Nouvelle Constitution: Victoire de la division ou retour au dialogue ?

Le Chef de l’Etat, président de tous les Tunisiens, élu pour cinq ans au moins, est aujourd’hui devant deux options. La première, la plus facile sans doute, est de narguer les « perdants », continuer à tenir un discours clivant et à « mépriser » l’establishment politique et ses composantes. La seconde option, moins évidente mais plus noble, est de capitaliser sur sa victoire personnelle et le plébiscite d’une partie importante des Tunisiens, pour enfin amorcer un nouveau dialogue politique global, sur la base de la nouvelle Constitution.

Quelle que soit l’interprétation des résultats du référendum du 25 juillet, que le taux de participation soit au plus bas, que le « OUI » l’emporte avec un taux exagérément haut, la nouvelle Constitution de la nouvelle République voulue par Kaïs Saïed et validée par la majorité des suffrages exprimés entrera en vigueur dès l’annonce des résultats officiels par l’Instance supérieure indépendante des élections (Isie). Le fait est que les Tunisiens, lundi, avaient trois alternatives et non pas deux. Voter en faveur du projet du Président, voter contre le projet, ou s’abstenir, soit par désintérêt, soit en guise de position politique hostile à la méthode Saïed.

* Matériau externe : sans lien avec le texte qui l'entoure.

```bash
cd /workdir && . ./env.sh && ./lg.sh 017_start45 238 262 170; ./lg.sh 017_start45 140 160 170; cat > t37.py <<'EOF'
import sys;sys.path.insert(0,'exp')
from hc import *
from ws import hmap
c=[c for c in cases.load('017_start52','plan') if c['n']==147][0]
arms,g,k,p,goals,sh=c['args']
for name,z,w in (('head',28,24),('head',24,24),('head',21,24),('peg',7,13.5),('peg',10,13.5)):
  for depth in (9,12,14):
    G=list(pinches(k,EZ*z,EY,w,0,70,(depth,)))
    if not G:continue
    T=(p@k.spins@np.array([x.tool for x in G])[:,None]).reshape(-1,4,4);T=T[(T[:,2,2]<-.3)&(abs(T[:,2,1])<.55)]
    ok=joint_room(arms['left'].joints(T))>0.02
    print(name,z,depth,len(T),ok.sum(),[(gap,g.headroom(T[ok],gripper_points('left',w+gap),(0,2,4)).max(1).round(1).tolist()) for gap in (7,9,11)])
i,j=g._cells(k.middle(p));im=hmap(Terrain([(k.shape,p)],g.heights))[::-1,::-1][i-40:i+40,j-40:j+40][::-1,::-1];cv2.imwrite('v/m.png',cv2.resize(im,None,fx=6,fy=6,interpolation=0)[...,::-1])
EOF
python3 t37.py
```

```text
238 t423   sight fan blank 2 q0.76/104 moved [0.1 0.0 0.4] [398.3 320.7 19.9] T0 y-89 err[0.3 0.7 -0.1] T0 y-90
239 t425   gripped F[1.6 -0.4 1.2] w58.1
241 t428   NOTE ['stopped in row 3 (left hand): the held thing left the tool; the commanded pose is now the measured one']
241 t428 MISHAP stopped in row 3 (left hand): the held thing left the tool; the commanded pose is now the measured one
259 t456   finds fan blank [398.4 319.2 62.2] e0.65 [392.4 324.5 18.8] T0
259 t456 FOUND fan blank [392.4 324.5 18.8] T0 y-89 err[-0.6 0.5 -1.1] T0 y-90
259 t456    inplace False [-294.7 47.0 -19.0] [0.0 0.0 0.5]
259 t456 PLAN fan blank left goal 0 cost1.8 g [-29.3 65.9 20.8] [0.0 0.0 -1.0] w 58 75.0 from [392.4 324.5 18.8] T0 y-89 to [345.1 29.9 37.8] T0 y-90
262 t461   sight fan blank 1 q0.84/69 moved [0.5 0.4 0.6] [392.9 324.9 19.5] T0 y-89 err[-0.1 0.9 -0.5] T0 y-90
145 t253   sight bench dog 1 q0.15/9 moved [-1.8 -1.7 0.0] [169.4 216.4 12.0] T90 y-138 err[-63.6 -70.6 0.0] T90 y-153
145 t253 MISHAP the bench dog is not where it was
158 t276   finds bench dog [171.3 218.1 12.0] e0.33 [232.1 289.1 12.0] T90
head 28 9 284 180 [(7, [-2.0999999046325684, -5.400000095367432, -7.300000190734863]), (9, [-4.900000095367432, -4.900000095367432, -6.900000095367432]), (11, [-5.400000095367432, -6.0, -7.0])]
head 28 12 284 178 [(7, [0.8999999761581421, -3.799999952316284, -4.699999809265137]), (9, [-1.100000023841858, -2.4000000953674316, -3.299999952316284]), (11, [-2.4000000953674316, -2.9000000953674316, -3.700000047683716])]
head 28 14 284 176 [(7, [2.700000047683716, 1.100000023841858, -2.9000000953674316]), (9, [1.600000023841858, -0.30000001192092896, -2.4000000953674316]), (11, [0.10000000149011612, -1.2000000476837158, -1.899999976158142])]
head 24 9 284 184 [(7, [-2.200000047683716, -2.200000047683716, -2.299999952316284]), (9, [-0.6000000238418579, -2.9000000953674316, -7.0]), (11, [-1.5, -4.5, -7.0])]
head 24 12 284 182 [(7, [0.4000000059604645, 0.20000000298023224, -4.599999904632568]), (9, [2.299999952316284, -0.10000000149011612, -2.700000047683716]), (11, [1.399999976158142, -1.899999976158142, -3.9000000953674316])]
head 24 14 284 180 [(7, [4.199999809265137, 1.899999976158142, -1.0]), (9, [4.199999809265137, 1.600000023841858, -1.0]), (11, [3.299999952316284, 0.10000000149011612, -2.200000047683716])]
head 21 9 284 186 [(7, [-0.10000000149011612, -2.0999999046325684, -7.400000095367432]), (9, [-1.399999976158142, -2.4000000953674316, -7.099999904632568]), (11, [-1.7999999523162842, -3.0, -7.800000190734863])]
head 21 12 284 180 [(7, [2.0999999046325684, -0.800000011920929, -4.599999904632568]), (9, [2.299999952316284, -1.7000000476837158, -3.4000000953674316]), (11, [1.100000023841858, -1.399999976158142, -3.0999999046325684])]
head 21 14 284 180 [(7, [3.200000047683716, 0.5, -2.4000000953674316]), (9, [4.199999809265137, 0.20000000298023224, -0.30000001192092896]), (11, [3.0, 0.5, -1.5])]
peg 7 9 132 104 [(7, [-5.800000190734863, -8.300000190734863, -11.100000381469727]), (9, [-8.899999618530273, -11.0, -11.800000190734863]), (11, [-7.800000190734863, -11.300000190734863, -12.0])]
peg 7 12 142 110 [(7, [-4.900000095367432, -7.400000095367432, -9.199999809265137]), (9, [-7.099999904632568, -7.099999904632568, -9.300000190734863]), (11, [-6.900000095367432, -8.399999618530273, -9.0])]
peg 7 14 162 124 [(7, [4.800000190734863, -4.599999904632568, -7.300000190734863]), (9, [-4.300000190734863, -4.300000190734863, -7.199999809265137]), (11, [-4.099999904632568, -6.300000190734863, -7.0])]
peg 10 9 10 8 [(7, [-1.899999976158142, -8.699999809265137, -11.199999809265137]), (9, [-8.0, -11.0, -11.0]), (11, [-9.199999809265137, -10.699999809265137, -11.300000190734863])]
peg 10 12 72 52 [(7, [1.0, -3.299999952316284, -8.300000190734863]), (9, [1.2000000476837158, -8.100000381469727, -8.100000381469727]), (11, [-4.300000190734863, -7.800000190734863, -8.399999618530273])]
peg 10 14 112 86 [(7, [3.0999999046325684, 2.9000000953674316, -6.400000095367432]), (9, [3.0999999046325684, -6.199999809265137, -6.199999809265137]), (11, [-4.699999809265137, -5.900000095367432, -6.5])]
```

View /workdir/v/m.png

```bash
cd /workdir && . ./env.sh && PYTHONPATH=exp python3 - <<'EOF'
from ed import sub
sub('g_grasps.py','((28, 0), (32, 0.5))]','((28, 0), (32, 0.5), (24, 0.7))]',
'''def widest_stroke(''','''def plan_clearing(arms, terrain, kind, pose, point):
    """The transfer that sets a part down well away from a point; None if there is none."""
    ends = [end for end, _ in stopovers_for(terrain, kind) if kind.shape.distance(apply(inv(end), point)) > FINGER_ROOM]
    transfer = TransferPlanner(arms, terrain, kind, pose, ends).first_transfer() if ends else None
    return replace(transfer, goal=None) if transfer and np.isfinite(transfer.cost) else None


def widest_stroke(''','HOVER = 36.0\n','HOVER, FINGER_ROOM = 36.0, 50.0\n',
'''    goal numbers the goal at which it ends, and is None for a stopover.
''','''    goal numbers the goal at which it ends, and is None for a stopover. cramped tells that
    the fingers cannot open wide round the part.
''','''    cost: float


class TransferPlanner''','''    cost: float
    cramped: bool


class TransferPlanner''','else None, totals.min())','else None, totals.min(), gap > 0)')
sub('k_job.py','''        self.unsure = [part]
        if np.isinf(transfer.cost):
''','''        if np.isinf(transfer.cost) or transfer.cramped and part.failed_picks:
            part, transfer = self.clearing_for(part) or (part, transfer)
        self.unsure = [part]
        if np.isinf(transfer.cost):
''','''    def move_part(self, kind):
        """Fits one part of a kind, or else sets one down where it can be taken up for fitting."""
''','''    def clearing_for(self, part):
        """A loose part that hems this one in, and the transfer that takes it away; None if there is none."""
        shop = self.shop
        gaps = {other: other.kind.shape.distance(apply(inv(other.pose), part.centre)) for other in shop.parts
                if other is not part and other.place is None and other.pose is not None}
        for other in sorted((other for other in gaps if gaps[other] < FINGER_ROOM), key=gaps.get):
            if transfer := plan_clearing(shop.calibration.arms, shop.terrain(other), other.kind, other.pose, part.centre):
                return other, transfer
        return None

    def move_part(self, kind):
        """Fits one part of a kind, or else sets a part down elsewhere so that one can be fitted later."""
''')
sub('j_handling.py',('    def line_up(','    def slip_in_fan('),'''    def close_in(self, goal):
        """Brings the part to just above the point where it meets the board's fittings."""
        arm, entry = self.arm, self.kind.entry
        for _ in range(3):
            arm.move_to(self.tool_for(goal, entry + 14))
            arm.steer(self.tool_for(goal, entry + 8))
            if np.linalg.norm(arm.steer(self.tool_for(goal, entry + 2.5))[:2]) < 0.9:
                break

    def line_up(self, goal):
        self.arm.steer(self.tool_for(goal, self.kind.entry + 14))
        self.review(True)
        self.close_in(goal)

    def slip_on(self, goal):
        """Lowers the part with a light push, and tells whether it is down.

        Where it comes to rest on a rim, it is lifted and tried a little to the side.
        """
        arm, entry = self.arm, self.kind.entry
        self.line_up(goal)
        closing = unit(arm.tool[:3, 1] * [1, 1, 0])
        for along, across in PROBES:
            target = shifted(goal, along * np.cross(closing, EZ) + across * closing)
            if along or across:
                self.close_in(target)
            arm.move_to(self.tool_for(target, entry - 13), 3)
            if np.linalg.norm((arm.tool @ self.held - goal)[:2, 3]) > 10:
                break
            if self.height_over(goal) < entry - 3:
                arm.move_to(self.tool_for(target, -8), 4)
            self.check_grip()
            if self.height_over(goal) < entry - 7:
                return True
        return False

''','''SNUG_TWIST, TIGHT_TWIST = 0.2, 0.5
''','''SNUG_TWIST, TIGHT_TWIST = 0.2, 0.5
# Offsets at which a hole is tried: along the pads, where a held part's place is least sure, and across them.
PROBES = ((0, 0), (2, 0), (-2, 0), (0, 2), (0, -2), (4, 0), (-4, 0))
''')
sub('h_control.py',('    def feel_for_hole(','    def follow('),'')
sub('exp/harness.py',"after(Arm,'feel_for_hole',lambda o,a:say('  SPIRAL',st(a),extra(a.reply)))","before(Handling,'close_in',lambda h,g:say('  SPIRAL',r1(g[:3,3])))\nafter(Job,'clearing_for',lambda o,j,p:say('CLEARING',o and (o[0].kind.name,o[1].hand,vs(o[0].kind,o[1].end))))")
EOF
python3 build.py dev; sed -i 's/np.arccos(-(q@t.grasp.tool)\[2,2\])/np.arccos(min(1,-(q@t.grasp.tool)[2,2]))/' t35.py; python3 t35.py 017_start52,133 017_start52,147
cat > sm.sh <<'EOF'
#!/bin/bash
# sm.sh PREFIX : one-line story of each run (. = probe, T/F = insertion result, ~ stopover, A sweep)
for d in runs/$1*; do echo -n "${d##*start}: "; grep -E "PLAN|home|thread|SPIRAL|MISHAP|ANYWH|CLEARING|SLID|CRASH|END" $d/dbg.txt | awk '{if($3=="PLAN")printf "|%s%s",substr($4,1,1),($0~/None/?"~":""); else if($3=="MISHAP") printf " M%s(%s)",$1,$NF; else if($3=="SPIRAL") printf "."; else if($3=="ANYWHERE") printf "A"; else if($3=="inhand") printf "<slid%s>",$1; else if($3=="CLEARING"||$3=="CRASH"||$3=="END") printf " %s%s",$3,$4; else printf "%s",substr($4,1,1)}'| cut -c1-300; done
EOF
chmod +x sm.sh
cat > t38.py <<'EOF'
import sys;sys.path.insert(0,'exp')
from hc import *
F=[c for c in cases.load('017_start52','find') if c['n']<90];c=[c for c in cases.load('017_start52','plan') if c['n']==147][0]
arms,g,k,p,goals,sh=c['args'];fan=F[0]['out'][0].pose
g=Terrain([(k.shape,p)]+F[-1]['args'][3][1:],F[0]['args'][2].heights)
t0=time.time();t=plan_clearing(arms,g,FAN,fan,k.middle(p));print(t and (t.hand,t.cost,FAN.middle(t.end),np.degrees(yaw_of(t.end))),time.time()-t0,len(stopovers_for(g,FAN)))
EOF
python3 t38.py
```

Sur le plan légal donc, la Tunisie entre dans ce qu’on pourrait appeler la troisième République dans laquelle continueront à vivre collectivement près de 12 millions de Tunisiens, qu’ils aient ou non voté en sa faveur. Légalement seulement, car sur le terrain et on le voit nettement, l’analyse des résultats montre bien que la Tunisie n’a pas pour autant tourné la page des divisions politiques et la crise n’a jamais été aussi grande.

Le Chef de l’Etat, président de tous les Tunisiens, élu pour cinq ans au moins, est aujourd’hui devant deux options. La première option, la plus facile sans doute, est de narguer les « perdants », continuer à tenir un discours clivant et à mépriser l’establishment politique et ses composantes. La seconde option, moins évidente mais plus noble, est de capitaliser sur sa victoire personnelle et le plébiscite d’une partie importante des Tunisiens, pour enfin amorcer un nouveau dialogue politique global, sur la base de la nouvelle Constitution. En d’autres termes, jouer la carte de l’humilité tout en mettant l’opposition devant le fait accompli et l’inviter à un dialogue national avec, au bout du compte, une réconciliation nationale.

Dans ce cas précis, la balle passera dans le camp de l’opposition radicale qui aura à son tour deux alternatives : continuer à considérer le Président de la République comme un « dictateur » à faire chuter tout le processus, ou, au contraire, jouer la carte de l’apaisement et considérer Kaïs Saïed seulement comme un adversaire politique à gérer selon les nouvelles règles du jeu.

Mais quelques heures seulement après le dévoilement des premiers résultats, les déclarations des uns et des autres n’augurent rien de bon.

Fêtant sa victoire avec ses partisans au centre-ville de la capitale, le Chef de l’Etat déclare, non sans une certaine autosuffisance, que les dés sont jetés et que le peuple a dit son mot, mais également que le rôle des partis politiques sera de plus en plus faible. D’ailleurs, il annonce dans la foulée qu’une nouvelle loi électorale sera publiée prochainement, qui fera transformer le visage du prochain scrutin législatif prévu en décembre prochain.

Pas de désescalade non plus du côté de l’opposition radicale. Le Front de salut national, mené par le chevronné Ahmed Nejib Chebbi, conteste, lors d’une conférence de presse tenue hier les résultats du référendum et déclare que la « lutte » contre le Président de la République va se durcir. Nejib Chebbi annonce même que dans les jours qui viennent « un gouvernement de sauvetage » issu de la coalition pourrait voir le jour.

Mais le terrain, la plus grande préoccupation des Tunisiens, est avant tout d’ordre économique. Une responsabilité de plus qui incombe au Chef de l’Etat, qui aura pour mission de prouver à son peuple que la nouvelle République a changé le quotidien des classes ouvrières et agricoles, de la classe moyenne et des chefs d’entreprise.

Le problème est qu’un tel travail risque de prendre du temps. Il est important pour ceux qui gouvernent, comme pour ceux qui sont dans l’opposition, de comprendre que le pays légal et institutionnel est parfois aux antipodes du pays réel.